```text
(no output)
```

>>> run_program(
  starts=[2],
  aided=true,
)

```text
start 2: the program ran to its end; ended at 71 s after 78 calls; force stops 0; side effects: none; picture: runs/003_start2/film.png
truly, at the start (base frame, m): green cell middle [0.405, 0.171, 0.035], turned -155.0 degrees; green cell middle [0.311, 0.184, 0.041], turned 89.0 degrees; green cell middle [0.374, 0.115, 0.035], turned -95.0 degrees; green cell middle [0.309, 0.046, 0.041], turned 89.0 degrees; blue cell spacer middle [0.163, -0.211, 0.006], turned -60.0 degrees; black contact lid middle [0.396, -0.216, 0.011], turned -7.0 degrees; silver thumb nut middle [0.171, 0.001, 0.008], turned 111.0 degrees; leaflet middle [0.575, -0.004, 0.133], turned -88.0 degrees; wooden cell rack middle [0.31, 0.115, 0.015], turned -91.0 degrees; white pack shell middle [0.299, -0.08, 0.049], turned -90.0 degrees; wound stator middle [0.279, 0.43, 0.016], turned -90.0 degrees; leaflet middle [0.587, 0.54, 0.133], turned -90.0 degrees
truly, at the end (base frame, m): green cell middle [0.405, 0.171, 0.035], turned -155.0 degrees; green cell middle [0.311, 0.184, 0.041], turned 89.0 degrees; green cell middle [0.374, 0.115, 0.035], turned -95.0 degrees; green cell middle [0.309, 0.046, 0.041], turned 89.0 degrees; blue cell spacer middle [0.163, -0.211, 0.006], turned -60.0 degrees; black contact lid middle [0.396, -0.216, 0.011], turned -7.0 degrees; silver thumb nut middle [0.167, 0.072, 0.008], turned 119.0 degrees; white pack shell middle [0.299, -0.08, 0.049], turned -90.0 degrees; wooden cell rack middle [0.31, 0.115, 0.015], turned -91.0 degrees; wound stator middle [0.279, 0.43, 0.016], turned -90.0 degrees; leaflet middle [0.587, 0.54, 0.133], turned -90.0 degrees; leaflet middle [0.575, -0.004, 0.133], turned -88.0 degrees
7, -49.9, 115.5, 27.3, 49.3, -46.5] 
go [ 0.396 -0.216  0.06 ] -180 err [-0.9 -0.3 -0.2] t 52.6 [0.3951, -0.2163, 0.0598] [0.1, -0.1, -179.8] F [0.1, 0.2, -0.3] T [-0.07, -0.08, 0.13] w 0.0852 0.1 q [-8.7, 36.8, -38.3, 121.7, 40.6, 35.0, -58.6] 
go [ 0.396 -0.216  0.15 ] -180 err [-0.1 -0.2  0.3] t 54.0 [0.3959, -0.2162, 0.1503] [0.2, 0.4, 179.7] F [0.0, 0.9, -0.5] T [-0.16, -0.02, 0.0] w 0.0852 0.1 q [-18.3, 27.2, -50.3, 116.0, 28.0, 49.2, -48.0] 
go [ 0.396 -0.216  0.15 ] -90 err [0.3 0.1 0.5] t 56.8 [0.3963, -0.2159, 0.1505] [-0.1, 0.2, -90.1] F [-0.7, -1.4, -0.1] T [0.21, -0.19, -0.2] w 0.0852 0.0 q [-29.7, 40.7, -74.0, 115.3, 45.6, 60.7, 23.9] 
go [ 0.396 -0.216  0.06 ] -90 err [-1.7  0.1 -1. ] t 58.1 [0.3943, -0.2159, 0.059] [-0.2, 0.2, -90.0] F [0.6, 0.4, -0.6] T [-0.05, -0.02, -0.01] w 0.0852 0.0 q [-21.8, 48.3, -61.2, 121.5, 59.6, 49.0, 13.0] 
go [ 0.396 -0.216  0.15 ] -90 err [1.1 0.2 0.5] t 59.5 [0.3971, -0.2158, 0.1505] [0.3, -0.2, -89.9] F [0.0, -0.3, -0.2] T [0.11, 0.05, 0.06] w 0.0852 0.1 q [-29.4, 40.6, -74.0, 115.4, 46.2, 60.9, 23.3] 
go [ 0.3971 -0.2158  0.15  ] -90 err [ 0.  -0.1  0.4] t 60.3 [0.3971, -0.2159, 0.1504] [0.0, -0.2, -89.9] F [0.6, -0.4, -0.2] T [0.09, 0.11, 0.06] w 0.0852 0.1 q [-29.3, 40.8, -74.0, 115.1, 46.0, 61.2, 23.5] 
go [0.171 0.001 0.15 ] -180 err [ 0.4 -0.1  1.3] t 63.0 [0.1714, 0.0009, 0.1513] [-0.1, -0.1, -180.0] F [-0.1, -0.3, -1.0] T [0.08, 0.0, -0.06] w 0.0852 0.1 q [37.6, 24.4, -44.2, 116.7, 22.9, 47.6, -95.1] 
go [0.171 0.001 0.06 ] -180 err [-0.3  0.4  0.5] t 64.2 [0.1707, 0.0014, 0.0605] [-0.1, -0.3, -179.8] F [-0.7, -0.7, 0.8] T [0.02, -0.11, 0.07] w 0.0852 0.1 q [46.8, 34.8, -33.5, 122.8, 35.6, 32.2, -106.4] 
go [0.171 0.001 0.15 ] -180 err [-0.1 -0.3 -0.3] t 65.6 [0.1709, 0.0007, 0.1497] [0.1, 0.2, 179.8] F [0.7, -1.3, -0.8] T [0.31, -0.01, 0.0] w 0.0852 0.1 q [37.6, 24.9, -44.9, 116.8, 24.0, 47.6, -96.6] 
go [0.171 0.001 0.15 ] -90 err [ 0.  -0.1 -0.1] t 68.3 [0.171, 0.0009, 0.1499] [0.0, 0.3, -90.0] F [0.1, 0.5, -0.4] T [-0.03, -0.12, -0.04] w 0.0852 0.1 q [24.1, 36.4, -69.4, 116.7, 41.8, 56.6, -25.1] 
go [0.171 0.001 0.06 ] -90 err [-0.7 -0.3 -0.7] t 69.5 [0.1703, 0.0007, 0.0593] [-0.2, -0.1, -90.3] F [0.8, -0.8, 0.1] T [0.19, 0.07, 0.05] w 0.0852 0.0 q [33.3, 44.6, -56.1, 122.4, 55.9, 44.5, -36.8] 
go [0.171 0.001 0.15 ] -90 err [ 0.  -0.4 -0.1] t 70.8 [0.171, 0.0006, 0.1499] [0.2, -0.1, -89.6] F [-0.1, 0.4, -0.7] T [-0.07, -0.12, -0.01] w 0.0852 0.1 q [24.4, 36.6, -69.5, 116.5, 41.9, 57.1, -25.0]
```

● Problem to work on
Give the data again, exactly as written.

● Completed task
```text
(no output)
```

>>> run_program(
  starts=[2],
  aided=true,
)

```text
start 2: the program ran to its end; ended at 71 s after 78 calls; force stops 0; side effects: none; picture: runs/003_start2/film.png
truly, at the start (base frame, m): green cell middle [0.405, 0.171, 0.035], turned -155.0 degrees; green cell middle [0.311, 0.184, 0.041], turned 89.0 degrees; green cell middle [0.374, 0.115, 0.035], turned -95.0 degrees; green cell middle [0.309, 0.046, 0.041], turned 89.0 degrees; blue cell spacer middle [0.163, -0.211, 0.006], turned -60.0 degrees; black contact lid middle [0.396, -0.216, 0.011], turned -7.0 degrees; silver thumb nut middle [0.171, 0.001, 0.008], turned 111.0 degrees; leaflet middle [0.575, -0.004, 0.133], turned -88.0 degrees; wooden cell rack middle [0.31, 0.115, 0.015], turned -91.0 degrees; white pack shell middle [0.299, -0.08, 0.049], turned -90.0 degrees; wound stator middle [0.279, 0.43, 0.016], turned -90.0 degrees; leaflet middle [0.587, 0.54, 0.133], turned -90.0 degrees
truly, at the end (base frame, m): green cell middle [0.405, 0.171, 0.035], turned -155.0 degrees; green cell middle [0.311, 0.184, 0.041], turned 89.0 degrees; green cell middle [0.374, 0.115, 0.035], turned -95.0 degrees; green cell middle [0.309, 0.046, 0.041], turned 89.0 degrees; blue cell spacer middle [0.163, -0.211, 0.006], turned -60.0 degrees; black contact lid middle [0.396, -0.216, 0.011], turned -7.0 degrees; silver thumb nut middle [0.167, 0.072, 0.008], turned 119.0 degrees; white pack shell middle [0.299, -0.08, 0.049], turned -90.0 degrees; wooden cell rack middle [0.31, 0.115, 0.015], turned -91.0 degrees; wound stator middle [0.279, 0.43, 0.016], turned -90.0 degrees; leaflet middle [0.587, 0.54, 0.133], turned -90.0 degrees; leaflet middle [0.575, -0.004, 0.133], turned -88.0 degrees
7, -49.9, 115.5, 27.3, 49.3, -46.5] 
go [ 0.396 -0.216  0.06 ] -180 err [-0.9 -0.3 -0.2] t 52.6 [0.3951, -0.2163, 0.0598] [0.1, -0.1, -179.8] F [0.1, 0.2, -0.3] T [-0.07, -0.08, 0.13] w 0.0852 0.1 q [-8.7, 36.8, -38.3, 121.7, 40.6, 35.0, -58.6] 
go [ 0.396 -0.216  0.15 ] -180 err [-0.1 -0.2  0.3] t 54.0 [0.3959, -0.2162, 0.1503] [0.2, 0.4, 179.7] F [0.0, 0.9, -0.5] T [-0.16, -0.02, 0.0] w 0.0852 0.1 q [-18.3, 27.2, -50.3, 116.0, 28.0, 49.2, -48.0] 
go [ 0.396 -0.216  0.15 ] -90 err [0.3 0.1 0.5] t 56.8 [0.3963, -0.2159, 0.1505] [-0.1, 0.2, -90.1] F [-0.7, -1.4, -0.1] T [0.21, -0.19, -0.2] w 0.0852 0.0 q [-29.7, 40.7, -74.0, 115.3, 45.6, 60.7, 23.9] 
go [ 0.396 -0.216  0.06 ] -90 err [-1.7  0.1 -1. ] t 58.1 [0.3943, -0.2159, 0.059] [-0.2, 0.2, -90.0] F [0.6, 0.4, -0.6] T [-0.05, -0.02, -0.01] w 0.0852 0.0 q [-21.8, 48.3, -61.2, 121.5, 59.6, 49.0, 13.0] 
go [ 0.396 -0.216  0.15 ] -90 err [1.1 0.2 0.5] t 59.5 [0.3971, -0.2158, 0.1505] [0.3, -0.2, -89.9] F [0.0, -0.3, -0.2] T [0.11, 0.05, 0.06] w 0.0852 0.1 q [-29.4, 40.6, -74.0, 115.4, 46.2, 60.9, 23.3] 
go [ 0.3971 -0.2158  0.15  ] -90 err [ 0.  -0.1  0.4] t 60.3 [0.3971, -0.2159, 0.1504] [0.0, -0.2, -89.9] F [0.6, -0.4, -0.2] T [0.09, 0.11, 0.06] w 0.0852 0.1 q [-29.3, 40.8, -74.0, 115.1, 46.0, 61.2, 23.5] 
go [0.171 0.001 0.15 ] -180 err [ 0.4 -0.1  1.3] t 63.0 [0.1714, 0.0009, 0.1513] [-0.1, -0.1, -180.0] F [-0.1, -0.3, -1.0] T [0.08, 0.0, -0.06] w 0.0852 0.1 q [37.6, 24.4, -44.2, 116.7, 22.9, 47.6, -95.1] 
go [0.171 0.001 0.06 ] -180 err [-0.3  0.4  0.5] t 64.2 [0.1707, 0.0014, 0.0605] [-0.1, -0.3, -179.8] F [-0.7, -0.7, 0.8] T [0.02, -0.11, 0.07] w 0.0852 0.1 q [46.8, 34.8, -33.5, 122.8, 35.6, 32.2, -106.4] 
go [0.171 0.001 0.15 ] -180 err [-0.1 -0.3 -0.3] t 65.6 [0.1709, 0.0007, 0.1497] [0.1, 0.2, 179.8] F [0.7, -1.3, -0.8] T [0.31, -0.01, 0.0] w 0.0852 0.1 q [37.6, 24.9, -44.9, 116.8, 24.0, 47.6, -96.6] 
go [0.171 0.001 0.15 ] -90 err [ 0.  -0.1 -0.1] t 68.3 [0.171, 0.0009, 0.1499] [0.0, 0.3, -90.0] F [0.1, 0.5, -0.4] T [-0.03, -0.12, -0.04] w 0.0852 0.1 q [24.1, 36.4, -69.4, 116.7, 41.8, 56.6, -25.1] 
go [0.171 0.001 0.06 ] -90 err [-0.7 -0.3 -0.7] t 69.5 [0.1703, 0.0007, 0.0593] [-0.2, -0.1, -90.3] F [0.8, -0.8, 0.1] T [0.19, 0.07, 0.05] w 0.0852 0.0 q [33.3, 44.6, -56.1, 122.4, 55.9, 44.5, -36.8] 
go [0.171 0.001 0.15 ] -90 err [ 0.  -0.4 -0.1] t 70.8 [0.171, 0.0006, 0.1499] [0.2, -0.1, -89.6] F [-0.1, 0.4, -0.7] T [-0.07, -0.12, -0.01] w 0.0852 0.1 q [24.4, 36.6, -69.5, 116.5, 41.9, 57.1, -25.0]
```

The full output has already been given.